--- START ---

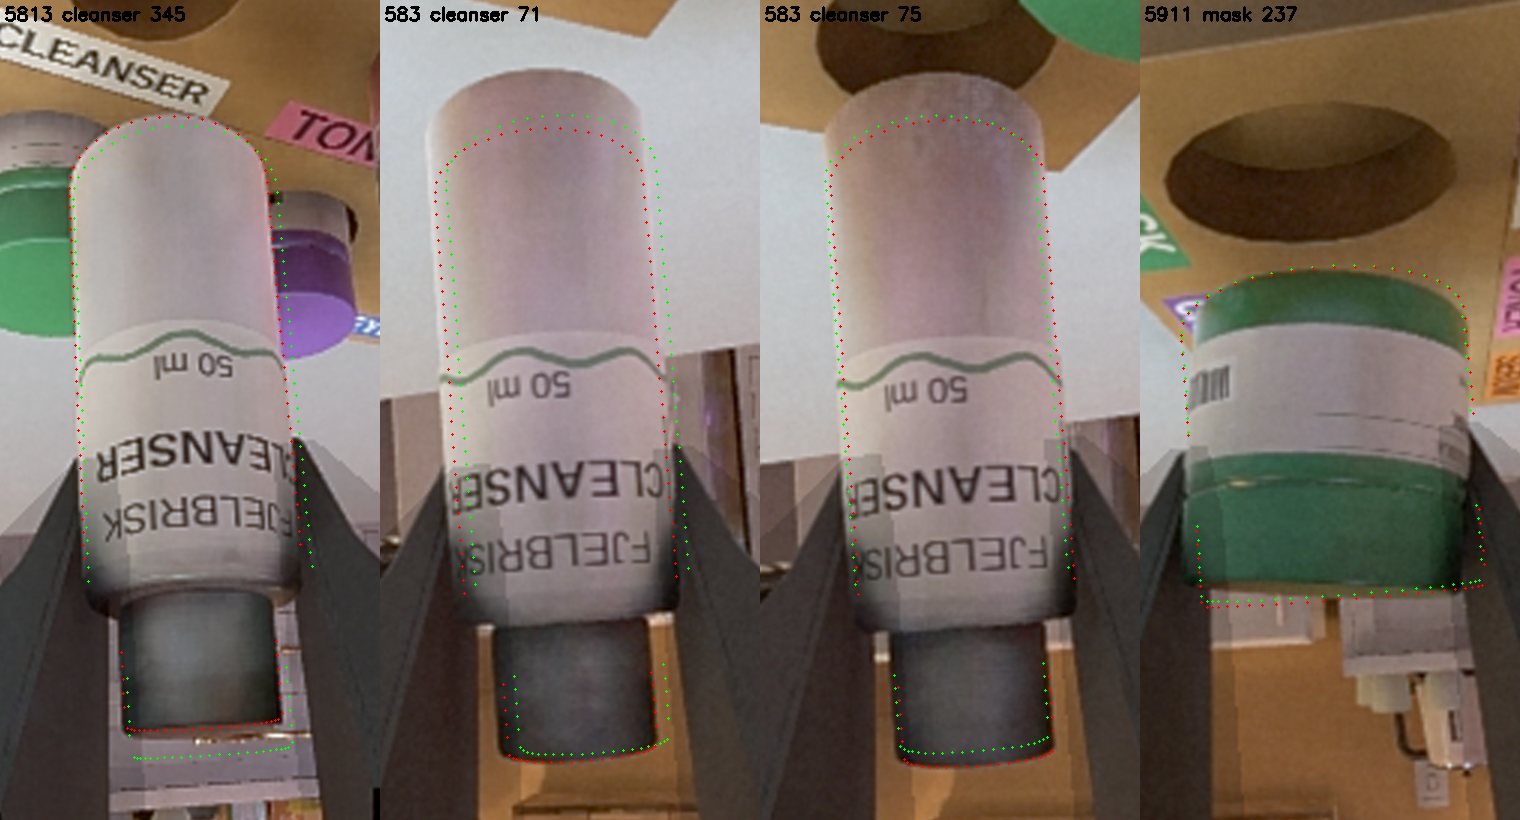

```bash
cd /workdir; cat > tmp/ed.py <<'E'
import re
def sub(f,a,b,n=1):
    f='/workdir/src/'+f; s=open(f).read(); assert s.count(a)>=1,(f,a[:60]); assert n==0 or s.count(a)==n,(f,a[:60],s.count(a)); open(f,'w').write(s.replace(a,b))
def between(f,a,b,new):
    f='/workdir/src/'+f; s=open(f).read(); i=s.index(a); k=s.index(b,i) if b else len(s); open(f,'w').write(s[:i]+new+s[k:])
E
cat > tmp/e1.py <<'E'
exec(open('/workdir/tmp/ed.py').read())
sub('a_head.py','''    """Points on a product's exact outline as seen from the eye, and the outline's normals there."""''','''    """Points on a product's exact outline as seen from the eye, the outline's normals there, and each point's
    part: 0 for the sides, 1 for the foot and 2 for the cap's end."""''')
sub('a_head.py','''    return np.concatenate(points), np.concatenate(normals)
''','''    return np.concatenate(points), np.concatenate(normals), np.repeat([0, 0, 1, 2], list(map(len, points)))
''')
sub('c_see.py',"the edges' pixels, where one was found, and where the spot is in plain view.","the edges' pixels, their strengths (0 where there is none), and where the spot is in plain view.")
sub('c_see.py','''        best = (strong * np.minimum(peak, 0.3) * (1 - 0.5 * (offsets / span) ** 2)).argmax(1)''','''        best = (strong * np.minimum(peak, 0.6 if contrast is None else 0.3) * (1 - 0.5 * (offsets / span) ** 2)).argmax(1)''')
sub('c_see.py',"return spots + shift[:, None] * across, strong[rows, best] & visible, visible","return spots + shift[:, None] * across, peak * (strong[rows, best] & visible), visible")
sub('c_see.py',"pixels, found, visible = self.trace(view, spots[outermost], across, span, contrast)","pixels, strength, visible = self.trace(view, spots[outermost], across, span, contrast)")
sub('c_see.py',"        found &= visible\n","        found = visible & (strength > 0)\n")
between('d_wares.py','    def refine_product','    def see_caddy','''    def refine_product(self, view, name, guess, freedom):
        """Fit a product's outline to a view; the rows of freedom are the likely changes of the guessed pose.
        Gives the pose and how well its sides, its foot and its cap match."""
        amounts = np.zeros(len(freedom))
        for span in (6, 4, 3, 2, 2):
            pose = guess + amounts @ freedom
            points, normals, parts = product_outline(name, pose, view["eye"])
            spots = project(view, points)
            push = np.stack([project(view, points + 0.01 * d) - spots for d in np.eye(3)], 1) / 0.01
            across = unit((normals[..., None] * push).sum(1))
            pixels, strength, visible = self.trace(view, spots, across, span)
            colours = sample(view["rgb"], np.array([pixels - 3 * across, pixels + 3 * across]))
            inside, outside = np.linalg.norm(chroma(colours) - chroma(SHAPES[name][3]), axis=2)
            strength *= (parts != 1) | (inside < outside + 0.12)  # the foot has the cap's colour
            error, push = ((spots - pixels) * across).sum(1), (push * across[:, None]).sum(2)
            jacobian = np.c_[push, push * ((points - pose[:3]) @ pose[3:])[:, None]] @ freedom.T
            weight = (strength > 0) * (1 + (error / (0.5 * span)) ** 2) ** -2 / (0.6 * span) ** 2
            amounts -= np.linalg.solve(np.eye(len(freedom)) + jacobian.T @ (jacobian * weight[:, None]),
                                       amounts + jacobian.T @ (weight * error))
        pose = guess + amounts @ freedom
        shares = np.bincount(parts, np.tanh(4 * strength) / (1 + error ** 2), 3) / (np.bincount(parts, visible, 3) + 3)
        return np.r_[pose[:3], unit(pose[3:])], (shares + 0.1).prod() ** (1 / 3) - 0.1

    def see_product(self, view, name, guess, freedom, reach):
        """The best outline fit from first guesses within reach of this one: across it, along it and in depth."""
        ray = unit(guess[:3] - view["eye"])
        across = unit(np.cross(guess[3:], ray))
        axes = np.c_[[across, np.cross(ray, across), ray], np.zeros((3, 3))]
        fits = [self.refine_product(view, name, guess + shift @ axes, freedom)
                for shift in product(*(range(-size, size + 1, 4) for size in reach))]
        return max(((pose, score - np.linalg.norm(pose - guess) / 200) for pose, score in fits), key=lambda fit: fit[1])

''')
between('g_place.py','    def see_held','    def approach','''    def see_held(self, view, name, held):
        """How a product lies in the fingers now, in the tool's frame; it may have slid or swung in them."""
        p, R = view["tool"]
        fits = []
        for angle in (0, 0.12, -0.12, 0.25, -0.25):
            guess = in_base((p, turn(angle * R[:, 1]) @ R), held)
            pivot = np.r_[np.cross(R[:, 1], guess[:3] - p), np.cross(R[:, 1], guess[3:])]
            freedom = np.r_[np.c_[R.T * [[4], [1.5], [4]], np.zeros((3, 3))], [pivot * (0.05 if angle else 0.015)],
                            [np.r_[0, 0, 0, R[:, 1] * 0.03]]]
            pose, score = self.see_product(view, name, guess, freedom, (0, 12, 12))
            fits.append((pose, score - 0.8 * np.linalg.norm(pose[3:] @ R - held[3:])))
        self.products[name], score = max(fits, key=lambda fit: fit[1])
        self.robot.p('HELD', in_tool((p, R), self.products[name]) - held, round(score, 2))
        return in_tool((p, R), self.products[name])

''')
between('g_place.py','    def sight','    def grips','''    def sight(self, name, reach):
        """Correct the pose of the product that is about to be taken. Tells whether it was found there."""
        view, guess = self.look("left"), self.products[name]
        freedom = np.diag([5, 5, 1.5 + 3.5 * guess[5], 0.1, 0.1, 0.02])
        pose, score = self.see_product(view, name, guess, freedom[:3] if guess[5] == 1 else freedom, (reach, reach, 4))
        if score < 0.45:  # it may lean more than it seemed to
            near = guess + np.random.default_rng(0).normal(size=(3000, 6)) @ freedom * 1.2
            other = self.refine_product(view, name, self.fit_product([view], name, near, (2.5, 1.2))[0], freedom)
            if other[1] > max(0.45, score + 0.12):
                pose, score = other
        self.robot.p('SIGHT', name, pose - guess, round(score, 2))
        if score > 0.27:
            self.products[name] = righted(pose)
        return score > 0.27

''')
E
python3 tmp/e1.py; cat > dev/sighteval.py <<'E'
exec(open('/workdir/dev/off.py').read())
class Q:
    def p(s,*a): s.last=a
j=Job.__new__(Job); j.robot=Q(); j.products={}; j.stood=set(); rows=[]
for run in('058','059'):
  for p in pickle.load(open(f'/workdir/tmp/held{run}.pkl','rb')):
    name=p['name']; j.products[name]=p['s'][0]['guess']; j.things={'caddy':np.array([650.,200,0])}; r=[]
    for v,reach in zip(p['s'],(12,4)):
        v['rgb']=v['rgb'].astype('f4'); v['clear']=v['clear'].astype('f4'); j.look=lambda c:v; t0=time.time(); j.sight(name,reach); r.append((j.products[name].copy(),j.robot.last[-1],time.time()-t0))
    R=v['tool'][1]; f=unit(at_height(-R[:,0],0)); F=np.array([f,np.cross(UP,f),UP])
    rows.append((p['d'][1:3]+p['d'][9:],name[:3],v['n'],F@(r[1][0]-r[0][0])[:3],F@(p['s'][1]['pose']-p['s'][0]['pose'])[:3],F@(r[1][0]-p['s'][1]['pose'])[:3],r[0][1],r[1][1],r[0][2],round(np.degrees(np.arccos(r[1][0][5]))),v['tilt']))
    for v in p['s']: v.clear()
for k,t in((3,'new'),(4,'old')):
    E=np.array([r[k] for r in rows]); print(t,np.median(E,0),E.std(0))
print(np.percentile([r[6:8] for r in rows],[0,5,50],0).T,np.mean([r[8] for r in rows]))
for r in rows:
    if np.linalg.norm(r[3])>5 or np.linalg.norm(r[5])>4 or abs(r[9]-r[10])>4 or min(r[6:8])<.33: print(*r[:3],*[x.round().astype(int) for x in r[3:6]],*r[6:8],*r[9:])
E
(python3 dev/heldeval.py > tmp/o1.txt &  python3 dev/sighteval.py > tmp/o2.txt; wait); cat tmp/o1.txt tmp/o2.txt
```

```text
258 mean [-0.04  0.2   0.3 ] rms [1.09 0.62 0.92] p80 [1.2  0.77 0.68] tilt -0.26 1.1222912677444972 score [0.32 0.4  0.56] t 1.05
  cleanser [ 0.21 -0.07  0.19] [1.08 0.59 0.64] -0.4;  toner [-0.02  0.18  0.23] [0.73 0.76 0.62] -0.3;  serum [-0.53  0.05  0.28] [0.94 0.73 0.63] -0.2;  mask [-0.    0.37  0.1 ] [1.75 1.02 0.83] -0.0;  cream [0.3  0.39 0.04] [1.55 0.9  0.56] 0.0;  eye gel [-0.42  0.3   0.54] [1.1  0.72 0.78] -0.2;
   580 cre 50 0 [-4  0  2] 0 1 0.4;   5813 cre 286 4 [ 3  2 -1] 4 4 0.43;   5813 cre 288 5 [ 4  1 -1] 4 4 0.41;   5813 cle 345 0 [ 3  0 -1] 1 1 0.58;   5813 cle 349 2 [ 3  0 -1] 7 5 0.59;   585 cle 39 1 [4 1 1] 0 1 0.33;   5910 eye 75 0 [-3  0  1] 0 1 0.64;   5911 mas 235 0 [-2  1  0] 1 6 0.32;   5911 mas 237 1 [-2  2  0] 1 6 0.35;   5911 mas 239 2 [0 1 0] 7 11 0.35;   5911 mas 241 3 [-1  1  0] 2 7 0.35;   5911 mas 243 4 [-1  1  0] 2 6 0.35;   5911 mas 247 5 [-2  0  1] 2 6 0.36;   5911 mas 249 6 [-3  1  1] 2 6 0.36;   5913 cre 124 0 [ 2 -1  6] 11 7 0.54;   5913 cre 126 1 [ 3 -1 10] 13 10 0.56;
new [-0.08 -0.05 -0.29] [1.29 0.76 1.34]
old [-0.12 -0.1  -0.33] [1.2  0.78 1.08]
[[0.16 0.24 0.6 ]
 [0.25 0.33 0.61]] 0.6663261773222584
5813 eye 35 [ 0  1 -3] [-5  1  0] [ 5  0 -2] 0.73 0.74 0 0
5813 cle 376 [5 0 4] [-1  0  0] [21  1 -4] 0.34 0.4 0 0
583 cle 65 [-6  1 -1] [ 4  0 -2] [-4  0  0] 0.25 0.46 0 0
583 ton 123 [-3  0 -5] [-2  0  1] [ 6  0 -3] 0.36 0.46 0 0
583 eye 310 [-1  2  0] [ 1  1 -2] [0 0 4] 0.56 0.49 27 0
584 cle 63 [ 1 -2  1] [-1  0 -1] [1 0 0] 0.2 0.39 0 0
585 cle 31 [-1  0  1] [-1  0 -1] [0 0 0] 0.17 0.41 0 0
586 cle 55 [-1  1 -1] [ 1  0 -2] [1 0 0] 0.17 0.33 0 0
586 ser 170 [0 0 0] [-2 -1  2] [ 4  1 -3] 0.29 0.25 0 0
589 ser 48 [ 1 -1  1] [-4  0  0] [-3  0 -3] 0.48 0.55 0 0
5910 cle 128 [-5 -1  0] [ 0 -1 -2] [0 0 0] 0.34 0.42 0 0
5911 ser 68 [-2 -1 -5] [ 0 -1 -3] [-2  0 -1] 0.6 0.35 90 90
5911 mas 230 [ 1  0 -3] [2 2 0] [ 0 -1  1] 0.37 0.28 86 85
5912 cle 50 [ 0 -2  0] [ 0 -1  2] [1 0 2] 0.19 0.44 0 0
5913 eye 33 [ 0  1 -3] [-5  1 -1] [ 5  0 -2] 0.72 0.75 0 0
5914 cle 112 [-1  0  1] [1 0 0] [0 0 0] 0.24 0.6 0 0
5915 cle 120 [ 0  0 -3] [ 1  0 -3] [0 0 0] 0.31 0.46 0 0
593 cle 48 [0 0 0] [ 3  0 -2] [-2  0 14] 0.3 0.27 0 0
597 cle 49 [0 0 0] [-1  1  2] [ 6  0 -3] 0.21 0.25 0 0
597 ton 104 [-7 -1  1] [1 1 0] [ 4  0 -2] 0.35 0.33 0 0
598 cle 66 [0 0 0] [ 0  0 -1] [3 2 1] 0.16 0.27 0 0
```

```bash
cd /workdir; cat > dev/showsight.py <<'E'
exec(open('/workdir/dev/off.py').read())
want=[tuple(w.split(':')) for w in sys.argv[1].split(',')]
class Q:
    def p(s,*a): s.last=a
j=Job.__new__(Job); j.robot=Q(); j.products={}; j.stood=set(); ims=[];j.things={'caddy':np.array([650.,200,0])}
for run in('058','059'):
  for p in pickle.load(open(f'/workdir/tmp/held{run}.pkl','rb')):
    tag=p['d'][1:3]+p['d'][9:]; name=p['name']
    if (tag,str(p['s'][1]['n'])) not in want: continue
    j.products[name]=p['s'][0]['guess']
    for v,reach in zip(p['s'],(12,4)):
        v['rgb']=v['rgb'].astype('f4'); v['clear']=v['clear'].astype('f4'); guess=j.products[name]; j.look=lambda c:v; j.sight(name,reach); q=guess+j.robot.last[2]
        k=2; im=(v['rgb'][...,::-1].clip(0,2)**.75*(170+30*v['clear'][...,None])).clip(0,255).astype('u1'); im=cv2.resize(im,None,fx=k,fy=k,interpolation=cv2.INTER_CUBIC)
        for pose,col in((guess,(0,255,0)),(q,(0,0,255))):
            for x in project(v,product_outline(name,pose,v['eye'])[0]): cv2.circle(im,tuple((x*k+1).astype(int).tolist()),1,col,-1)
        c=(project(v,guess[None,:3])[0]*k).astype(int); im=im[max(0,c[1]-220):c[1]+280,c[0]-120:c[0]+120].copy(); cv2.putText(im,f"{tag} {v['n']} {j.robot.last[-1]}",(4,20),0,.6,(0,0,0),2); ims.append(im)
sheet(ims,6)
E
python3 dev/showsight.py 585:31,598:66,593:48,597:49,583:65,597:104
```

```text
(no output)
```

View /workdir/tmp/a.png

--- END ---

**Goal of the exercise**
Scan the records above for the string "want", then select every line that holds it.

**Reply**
want=[tuple(w.split(':')) for w in sys.argv[1].split(',')]
    if (tag,str(p['s'][1]['n'])) not in want: continue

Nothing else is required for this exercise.